Rotherfield Peppard
Rotherfield Peppard | |
Oxfordshire | |
---|---|
All Saints, Rotherfield Peppard | |
Location | |
Grid reference: | SU710815 |
Location: | 51°31’41"N, -0°57’25"W |
Data | |
Population: | 1,649 (2011) |
Post town: | Henley-On-Thames |
Postcode: | RG9 |
Dialling code: | 01491 |
Local Government | |
Council: | South Oxfordshire |
Parliamentary constituency: |
Henley |
Website: | www.rppc.org.uk |
Rotherfield Peppard is a village in the Chiltern Hills in south-eastern Oxfordshire, a mile south-west of Rotherfield Greys.

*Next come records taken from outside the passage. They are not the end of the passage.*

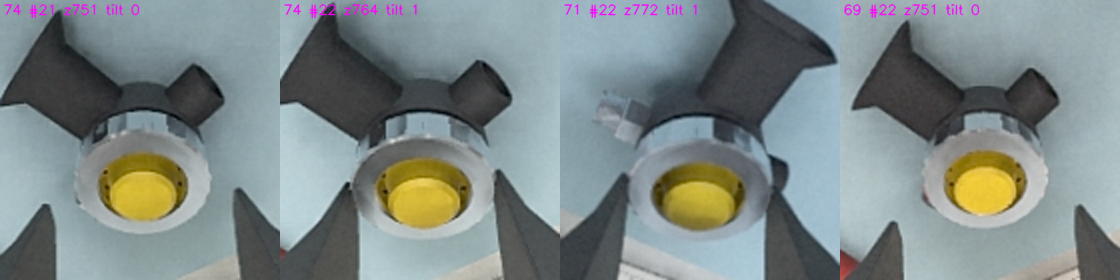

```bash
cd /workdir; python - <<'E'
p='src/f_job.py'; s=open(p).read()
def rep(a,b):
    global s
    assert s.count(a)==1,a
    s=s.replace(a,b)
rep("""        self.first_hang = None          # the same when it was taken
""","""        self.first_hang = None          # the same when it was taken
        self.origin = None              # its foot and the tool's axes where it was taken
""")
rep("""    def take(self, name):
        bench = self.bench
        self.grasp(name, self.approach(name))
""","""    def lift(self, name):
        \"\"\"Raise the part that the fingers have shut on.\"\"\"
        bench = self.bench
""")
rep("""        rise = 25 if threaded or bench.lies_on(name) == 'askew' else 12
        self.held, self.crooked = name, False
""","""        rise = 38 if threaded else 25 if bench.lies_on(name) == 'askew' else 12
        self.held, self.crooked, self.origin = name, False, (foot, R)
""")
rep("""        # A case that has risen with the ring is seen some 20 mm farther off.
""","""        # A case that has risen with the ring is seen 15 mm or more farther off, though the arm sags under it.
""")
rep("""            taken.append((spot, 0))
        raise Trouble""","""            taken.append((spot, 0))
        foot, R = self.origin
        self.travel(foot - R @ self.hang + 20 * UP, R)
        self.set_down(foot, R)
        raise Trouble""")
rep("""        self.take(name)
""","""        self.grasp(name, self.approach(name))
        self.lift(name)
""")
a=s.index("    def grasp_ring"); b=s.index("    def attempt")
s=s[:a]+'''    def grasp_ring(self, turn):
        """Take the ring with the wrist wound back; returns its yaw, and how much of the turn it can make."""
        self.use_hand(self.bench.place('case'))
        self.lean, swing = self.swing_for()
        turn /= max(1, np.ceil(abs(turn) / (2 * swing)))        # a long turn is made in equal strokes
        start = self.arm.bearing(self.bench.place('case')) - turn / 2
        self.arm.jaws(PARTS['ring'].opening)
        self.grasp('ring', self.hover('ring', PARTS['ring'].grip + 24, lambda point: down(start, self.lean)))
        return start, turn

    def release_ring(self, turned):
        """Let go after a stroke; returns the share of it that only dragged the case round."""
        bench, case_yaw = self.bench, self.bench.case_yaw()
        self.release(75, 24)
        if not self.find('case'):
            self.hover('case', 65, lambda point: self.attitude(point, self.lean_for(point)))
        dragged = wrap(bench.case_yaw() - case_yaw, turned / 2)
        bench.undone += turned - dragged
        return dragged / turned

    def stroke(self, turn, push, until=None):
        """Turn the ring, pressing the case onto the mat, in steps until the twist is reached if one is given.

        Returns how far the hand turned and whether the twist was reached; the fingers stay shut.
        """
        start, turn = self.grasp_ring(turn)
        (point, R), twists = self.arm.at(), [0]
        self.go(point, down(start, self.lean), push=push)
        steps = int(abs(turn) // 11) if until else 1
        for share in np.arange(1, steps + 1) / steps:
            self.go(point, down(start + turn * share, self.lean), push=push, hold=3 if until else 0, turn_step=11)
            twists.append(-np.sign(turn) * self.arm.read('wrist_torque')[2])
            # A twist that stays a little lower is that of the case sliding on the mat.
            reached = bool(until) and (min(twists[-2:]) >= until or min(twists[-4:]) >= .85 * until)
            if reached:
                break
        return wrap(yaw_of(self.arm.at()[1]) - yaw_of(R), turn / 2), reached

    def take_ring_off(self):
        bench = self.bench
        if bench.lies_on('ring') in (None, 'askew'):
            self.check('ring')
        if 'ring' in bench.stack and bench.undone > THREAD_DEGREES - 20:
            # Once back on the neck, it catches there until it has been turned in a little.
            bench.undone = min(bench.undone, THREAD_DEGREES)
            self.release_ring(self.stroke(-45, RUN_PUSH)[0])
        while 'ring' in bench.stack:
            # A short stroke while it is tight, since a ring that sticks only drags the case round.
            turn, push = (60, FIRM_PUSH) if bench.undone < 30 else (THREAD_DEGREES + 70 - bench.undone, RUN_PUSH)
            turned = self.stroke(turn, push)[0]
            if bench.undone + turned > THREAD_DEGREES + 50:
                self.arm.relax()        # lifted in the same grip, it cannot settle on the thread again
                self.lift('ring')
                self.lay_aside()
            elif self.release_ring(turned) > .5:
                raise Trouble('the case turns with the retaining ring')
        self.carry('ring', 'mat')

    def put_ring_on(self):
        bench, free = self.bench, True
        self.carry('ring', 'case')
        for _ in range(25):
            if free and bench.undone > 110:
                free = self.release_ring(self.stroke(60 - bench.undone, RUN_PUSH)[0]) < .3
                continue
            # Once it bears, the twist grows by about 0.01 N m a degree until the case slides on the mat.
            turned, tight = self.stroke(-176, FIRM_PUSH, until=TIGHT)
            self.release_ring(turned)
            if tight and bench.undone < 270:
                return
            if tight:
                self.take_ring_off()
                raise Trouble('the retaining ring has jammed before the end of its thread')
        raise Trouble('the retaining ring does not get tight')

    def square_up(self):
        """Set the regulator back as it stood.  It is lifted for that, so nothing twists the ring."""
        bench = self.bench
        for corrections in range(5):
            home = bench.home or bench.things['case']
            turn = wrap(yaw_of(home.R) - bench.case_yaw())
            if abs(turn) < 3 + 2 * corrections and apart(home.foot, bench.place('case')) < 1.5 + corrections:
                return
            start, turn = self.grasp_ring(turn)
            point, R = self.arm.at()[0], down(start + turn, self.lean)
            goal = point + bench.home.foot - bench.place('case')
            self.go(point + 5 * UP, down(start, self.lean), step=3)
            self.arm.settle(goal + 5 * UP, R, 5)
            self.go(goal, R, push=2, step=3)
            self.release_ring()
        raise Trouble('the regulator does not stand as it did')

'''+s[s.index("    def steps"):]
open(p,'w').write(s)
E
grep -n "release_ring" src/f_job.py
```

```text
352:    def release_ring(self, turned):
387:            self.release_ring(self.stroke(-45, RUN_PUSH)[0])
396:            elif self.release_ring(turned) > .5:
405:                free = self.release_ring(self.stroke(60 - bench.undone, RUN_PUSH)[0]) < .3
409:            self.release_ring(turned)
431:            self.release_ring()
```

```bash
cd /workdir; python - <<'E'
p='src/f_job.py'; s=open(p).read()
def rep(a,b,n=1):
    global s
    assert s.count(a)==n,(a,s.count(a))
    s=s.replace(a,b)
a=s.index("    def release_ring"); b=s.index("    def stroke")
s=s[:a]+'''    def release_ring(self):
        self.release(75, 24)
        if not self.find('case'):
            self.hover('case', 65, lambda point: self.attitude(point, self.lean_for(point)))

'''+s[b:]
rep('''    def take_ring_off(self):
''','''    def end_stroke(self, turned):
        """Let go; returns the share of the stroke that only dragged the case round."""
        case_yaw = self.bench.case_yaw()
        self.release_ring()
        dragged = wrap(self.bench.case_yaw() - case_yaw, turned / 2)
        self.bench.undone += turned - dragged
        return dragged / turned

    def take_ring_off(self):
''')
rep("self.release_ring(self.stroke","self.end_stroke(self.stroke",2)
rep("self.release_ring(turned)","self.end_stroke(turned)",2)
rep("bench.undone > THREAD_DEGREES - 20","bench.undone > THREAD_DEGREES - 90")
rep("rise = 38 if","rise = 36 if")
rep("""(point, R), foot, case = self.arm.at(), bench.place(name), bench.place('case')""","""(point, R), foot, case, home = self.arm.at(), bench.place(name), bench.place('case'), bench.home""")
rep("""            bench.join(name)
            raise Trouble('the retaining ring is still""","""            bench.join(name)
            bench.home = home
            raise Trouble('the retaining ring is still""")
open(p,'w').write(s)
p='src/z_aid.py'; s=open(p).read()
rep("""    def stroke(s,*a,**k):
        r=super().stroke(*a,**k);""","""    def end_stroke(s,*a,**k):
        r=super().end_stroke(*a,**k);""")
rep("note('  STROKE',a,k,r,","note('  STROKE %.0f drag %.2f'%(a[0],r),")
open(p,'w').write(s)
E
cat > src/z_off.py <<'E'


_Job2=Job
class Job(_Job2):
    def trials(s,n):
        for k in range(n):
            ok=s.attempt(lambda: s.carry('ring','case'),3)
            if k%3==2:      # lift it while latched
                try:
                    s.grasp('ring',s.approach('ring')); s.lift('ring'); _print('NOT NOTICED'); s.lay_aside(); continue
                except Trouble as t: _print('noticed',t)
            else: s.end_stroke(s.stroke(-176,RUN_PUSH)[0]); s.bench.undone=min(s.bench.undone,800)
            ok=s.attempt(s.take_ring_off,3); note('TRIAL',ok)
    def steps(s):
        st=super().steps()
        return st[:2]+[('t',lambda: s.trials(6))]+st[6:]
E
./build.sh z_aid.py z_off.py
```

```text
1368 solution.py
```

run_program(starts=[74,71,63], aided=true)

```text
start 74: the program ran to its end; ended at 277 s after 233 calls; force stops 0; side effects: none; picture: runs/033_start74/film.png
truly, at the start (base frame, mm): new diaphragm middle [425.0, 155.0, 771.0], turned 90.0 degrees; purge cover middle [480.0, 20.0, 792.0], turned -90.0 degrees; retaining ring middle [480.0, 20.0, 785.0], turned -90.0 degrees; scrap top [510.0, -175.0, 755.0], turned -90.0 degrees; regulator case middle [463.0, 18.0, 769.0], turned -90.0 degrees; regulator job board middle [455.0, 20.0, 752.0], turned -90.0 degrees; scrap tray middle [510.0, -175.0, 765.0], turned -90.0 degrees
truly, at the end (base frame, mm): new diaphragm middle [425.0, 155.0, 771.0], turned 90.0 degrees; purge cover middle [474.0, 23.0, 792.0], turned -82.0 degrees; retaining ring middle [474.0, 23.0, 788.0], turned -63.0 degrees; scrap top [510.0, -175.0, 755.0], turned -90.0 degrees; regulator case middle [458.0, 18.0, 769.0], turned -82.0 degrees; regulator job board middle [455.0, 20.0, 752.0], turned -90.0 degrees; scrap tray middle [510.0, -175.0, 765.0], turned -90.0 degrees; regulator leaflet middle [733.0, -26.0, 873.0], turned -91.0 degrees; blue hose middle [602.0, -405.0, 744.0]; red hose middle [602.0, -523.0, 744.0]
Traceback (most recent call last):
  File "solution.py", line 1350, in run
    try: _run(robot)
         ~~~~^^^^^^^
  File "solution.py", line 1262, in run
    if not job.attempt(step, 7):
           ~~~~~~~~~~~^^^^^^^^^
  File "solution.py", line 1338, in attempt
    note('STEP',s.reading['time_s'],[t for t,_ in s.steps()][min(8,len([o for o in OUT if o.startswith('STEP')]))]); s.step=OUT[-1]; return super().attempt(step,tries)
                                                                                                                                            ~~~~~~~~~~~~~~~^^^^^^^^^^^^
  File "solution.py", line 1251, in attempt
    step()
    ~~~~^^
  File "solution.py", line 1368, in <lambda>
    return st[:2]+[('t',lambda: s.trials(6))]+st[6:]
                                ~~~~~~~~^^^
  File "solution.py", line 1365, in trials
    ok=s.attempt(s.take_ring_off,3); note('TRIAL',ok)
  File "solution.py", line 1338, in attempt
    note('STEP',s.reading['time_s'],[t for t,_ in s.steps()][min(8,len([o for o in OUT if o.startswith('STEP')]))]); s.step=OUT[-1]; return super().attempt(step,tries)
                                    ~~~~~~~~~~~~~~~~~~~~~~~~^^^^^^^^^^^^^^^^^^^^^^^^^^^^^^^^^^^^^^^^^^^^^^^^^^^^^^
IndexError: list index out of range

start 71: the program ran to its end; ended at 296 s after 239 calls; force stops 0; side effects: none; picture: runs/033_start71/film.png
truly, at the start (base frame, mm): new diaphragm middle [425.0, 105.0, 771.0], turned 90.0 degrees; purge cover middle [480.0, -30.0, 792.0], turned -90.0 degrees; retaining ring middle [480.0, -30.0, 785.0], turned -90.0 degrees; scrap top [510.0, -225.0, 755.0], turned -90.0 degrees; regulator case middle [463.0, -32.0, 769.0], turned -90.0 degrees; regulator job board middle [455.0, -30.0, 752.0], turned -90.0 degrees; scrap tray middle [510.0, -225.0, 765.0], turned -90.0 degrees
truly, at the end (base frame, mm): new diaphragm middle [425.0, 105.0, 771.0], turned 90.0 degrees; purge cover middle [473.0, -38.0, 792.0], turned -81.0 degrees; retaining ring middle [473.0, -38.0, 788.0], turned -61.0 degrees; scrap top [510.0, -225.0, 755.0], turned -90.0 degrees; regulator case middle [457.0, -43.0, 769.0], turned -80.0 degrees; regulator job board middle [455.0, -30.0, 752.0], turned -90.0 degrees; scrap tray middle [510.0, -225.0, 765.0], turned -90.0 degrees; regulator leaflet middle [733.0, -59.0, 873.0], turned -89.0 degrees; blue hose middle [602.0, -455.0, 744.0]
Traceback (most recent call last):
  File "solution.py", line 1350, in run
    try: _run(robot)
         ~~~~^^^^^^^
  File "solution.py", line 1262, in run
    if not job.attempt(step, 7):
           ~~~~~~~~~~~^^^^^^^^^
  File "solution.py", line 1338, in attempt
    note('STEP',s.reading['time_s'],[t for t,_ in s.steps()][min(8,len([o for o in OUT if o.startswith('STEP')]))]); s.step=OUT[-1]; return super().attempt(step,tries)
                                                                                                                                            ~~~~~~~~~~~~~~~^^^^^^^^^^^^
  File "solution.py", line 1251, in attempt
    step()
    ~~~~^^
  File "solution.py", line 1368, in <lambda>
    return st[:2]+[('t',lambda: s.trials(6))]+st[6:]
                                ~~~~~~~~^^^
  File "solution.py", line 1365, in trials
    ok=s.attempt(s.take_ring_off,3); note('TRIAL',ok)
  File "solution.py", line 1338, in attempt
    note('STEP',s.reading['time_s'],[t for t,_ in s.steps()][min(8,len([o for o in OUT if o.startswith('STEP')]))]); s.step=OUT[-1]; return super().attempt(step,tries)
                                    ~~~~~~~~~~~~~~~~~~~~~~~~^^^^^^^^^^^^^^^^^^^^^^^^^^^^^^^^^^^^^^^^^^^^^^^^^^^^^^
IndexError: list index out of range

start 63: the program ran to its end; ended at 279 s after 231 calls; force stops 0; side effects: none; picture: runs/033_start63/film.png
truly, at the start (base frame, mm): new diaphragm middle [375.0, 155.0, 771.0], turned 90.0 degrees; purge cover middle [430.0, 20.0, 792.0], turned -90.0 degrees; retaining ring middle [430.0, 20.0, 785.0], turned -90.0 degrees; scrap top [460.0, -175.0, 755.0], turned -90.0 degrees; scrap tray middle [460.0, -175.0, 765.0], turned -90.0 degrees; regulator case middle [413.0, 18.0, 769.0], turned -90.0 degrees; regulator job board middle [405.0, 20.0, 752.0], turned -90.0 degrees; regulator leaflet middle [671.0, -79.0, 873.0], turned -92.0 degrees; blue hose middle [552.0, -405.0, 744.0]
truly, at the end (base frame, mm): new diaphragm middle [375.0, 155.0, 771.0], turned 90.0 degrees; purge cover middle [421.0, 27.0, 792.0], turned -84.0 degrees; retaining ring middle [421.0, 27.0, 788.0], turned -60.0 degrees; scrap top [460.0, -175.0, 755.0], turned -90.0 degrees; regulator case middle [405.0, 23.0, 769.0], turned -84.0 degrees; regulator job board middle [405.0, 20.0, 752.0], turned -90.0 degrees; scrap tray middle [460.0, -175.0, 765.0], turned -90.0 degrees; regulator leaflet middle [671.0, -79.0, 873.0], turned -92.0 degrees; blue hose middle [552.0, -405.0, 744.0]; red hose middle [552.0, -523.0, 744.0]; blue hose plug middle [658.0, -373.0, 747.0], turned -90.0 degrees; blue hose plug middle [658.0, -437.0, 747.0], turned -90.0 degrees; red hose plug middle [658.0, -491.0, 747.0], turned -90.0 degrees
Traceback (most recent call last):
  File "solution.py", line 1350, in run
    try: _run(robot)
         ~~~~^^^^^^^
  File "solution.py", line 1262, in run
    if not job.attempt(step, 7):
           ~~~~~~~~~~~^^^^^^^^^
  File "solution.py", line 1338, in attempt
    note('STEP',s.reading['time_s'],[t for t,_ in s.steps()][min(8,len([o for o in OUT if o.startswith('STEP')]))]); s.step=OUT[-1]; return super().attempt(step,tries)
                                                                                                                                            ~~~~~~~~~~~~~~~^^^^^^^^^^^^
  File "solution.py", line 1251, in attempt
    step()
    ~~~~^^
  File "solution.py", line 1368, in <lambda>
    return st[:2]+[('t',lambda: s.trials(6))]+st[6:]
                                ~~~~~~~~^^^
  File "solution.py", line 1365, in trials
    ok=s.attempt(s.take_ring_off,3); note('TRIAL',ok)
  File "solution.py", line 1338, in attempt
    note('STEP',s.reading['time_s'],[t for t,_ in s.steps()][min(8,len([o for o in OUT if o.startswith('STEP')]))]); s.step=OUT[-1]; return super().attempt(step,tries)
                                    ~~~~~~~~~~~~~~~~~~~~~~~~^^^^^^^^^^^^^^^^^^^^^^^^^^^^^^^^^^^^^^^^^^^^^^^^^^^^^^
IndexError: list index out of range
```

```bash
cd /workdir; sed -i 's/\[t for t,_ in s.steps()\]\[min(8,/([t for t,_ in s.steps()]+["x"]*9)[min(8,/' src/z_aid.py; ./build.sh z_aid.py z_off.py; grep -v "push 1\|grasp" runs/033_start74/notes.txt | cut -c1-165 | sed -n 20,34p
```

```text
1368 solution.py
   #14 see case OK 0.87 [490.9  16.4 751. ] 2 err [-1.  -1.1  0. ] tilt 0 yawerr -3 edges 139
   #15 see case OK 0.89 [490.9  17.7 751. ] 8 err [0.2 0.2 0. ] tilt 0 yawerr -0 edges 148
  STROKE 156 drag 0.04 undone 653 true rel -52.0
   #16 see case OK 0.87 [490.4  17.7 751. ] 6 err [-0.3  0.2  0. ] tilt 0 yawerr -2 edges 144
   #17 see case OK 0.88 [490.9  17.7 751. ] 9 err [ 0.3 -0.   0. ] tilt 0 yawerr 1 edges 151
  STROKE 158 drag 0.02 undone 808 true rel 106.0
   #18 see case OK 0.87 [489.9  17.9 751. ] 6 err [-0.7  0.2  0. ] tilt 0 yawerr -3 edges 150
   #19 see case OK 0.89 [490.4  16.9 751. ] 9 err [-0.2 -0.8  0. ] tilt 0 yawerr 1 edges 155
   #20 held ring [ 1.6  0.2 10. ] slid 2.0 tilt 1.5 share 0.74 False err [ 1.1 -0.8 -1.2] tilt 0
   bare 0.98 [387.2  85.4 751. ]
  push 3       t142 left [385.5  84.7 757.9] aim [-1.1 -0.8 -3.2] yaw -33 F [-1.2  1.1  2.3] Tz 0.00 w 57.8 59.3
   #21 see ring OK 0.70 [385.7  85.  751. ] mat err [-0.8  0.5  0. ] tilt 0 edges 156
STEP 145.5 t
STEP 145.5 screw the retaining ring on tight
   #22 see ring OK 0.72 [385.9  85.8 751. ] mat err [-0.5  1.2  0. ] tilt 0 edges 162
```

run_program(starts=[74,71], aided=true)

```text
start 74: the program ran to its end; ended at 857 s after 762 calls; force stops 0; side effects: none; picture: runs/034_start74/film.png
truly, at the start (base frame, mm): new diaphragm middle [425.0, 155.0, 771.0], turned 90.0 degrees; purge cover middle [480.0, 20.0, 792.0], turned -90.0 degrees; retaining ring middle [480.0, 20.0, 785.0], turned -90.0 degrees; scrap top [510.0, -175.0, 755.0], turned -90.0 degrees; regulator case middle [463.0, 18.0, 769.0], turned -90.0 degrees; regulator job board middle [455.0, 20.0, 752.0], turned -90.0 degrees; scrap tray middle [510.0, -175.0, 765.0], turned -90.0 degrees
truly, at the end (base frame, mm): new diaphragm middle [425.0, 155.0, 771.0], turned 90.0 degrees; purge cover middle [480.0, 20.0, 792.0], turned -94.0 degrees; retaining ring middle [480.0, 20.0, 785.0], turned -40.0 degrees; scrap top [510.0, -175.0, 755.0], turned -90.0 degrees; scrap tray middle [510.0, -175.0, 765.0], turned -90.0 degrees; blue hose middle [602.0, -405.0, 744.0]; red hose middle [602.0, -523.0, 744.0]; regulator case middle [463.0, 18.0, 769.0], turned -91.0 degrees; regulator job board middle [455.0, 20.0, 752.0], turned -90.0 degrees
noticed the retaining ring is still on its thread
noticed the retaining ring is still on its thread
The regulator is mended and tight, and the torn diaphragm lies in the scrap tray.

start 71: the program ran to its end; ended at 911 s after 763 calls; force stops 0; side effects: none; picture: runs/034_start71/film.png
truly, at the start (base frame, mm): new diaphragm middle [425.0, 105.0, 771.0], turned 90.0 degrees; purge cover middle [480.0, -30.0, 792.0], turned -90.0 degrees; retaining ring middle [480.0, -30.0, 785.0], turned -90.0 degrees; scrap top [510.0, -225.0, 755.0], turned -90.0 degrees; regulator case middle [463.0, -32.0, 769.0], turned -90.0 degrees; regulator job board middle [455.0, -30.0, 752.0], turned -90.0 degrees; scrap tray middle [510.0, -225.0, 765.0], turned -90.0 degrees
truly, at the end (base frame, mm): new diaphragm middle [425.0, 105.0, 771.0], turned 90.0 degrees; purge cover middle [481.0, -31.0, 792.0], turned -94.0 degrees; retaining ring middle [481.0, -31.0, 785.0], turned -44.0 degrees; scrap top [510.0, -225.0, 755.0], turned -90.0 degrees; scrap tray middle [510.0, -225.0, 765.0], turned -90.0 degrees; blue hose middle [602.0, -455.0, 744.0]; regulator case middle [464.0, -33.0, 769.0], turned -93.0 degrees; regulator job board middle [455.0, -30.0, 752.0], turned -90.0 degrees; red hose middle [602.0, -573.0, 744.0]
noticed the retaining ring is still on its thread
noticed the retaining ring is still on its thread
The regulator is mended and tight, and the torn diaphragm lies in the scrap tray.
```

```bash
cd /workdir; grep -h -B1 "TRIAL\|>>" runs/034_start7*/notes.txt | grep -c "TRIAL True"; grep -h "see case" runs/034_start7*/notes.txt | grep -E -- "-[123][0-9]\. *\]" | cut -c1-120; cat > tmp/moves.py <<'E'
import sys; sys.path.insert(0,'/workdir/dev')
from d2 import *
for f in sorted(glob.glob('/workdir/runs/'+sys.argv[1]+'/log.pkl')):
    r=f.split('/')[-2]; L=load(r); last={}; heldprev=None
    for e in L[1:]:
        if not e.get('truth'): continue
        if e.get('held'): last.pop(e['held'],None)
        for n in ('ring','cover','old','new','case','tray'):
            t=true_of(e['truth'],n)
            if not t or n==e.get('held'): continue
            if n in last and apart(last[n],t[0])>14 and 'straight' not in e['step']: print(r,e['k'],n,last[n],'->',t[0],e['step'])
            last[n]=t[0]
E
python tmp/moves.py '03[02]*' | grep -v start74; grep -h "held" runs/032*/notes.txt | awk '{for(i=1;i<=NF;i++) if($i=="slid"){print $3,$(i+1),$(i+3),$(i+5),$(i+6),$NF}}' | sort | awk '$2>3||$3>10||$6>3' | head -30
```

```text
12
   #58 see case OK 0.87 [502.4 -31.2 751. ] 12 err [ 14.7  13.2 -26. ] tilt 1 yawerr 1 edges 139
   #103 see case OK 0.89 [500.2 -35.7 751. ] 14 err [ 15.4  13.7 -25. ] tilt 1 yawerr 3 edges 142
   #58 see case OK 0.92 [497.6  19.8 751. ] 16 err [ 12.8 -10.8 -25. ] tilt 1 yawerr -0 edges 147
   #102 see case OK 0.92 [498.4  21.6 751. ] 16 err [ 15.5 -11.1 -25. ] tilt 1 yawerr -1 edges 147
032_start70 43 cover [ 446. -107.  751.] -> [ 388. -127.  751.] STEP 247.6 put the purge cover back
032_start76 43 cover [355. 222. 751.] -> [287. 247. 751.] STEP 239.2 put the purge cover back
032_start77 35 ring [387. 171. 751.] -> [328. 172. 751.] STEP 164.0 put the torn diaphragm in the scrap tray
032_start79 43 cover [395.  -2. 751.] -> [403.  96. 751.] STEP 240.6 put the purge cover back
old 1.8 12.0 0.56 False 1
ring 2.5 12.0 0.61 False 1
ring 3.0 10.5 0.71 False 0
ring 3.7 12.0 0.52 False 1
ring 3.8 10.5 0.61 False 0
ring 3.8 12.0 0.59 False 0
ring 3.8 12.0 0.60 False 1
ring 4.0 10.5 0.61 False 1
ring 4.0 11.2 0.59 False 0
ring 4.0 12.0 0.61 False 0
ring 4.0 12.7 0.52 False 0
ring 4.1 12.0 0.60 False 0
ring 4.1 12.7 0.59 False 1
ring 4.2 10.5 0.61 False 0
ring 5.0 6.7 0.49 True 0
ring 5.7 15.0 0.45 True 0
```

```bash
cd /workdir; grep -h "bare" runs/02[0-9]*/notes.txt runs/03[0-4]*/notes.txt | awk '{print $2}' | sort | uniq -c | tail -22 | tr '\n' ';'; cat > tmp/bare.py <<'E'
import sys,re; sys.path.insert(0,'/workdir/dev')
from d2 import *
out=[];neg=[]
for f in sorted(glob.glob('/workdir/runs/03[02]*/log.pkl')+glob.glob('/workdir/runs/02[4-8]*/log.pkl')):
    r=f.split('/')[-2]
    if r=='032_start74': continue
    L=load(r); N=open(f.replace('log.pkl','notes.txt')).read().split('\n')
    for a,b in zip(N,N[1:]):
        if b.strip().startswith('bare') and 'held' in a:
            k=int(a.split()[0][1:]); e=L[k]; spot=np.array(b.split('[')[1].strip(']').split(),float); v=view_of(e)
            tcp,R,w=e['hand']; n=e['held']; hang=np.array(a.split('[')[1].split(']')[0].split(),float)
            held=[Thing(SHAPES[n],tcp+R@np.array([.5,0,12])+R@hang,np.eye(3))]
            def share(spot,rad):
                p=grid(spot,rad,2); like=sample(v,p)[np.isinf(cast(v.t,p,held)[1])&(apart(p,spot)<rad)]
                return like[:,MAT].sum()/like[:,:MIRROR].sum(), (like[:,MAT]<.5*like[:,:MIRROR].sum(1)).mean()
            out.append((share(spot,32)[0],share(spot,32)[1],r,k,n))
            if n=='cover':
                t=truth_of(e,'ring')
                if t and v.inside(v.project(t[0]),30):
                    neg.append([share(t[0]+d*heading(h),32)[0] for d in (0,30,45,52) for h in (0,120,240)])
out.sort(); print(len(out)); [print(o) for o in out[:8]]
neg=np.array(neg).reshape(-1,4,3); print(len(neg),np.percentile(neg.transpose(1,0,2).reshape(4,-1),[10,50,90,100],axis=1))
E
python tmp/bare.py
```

It is centred three miles west of Henley-on-Thames, four and half miles north of Reading, the latter across the Thames in Berkshire.
The 2011 Census recorded the parish population as 1,649. The area includes Peppard Hill, which is half a mile west of the centre of the village, and adjoins Sonning Common.
Peppard Common is public woodland and meadow in between in a ravine. The far east of the parish is a golf course and the far west is Kingwood Common which is also wooded common land.
The name 'Rotherfield' derives from the Old English hreðerfeld meaning "cattle field". In the middle of the area is the open-to-the-public land, Peppard Common, once used for grazing and which can be used by parishioners for small timber.
Churches
The Church of England parish church, All Saints was Norman, but was almost completely rebuilt in 1874.[1] All Saints' is a Grade II* listed building.[2] The ecclesiastical parish has become part of the united benefice of Rotherfield Peppard, Kidmore End and Sonning Common.
Providence Chapel was founded in 1795. It later became Peppard Congregational Church. It is now Springwater Congregational Church.[3]
History
Blount's Court is an early 19th-century house with neoclassical features, including a 15th-century doorway and 16th-century panelling.[1] It was the childhood home of Francis Knollys, 1st Viscount Knollys and is now the Johnson Matthey Technology Centre.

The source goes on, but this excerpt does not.